Черная женщина | страница 17



Я пролежал несколько недель в сильной горячке и с полгода не мог оправиться. Наконец телесное здоровье мое возвратилось, но в глубине души затаилась какая-то грустная мысль, какое-то страшное ощущение, облеченное в наружный вид женщины в черном платье, устрашившей меня падением из окна. Я не говорил никому, что видел в тот вечер; все думали, что одно зрелище фуры, нагруженной мертвыми телами, меня испугало. Когда, бывало, мне угрожала болезнь, эта женщина являлась мне во сне и смотрела на меня угрюмо. После такого сновидения я ожидал болезни и никогда не ошибался. Не думай, чтоб болезни эти были последствием испуга, произведенного во мне сновидением, – нет! Я привык к этому видению, как к старому другу, и впоследствии научился предугадывать по выражению лица женщины, что предстоит мне вскоре. Иногда являлась она печальною и смотрела на меня, опустив руки; в другое время манила к себе с приятною на устах улыбкою; случалось, что она была и угрюма: показывала вид недовольный и как будто грозила мне. Воображение мое приноравливало к этим видениям все следовавшие затем случаи жизни, и я мало-помалу привык считать это обстоятельство принадлежностью моей природы.
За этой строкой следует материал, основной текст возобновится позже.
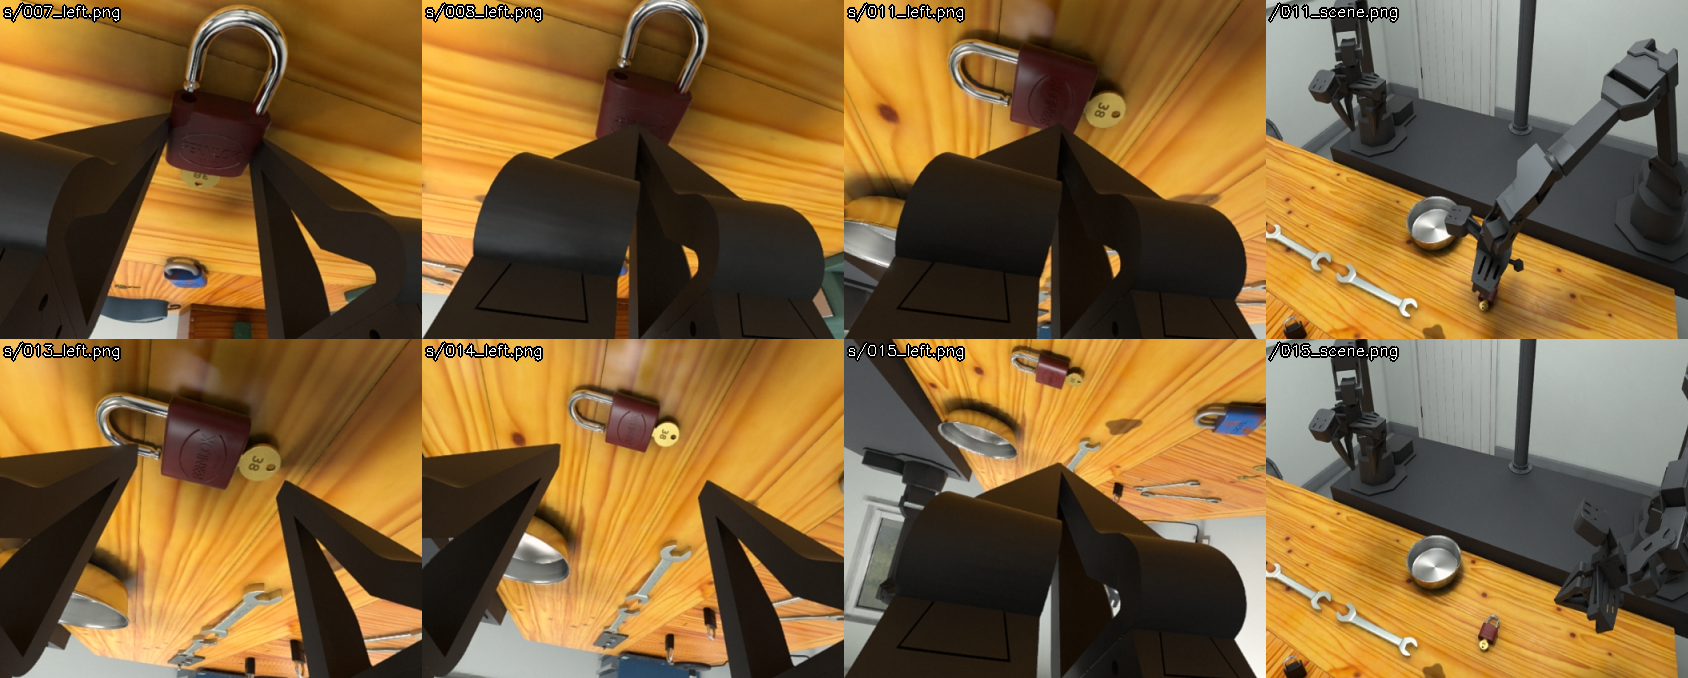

– То есть эта женщина являлась тебе во сне? – спросил Хвалынский.

– Не всегда во сне, – отвечал Кемский, – в необыкновенных случаях, когда от волнений душевных придет в трепет мое тело, когда настоящая минута ужасным своим потрясением сольет в себе и прошедшее и будущее, она является мне и наяву. Расскажу тебе одно из самых грозных происшествий моего младенчества. Но постой! Уже смеркается, становится холодно. Позволь мне посадить Мишу к нам в карету. Бедный мальчик продрогнет на козлах.

– Помилуй, делай что тебе угодно, но позволь заметить, что ты крепко балуешь своего Мишку. Я думаю, если б карета наша была не четвероместная, ты сам бы в состоянии был сесть на козлы, а камердинера посадить на свое место.

– Может быть, – сказал князь со вздохом, – но этот человек мне дорог по многим отношениям. Он сын моей кормилицы; его мать и поныне грустит о погибели другого вскормленника своего, моего брата, да и Миша малый предобрый, могу сказать, благородный. Он любит меня, как…

– Вот еще, не любить такого баловщика! Да я, вышедши в отставку, сам пойду к тебе в камердинеры. Зови же его! – Князь остановил карету и велел Мишке сесть в нее. Мальчик уверял было, что ему не холодно на козлах, но, по настоянию барина, повиновался.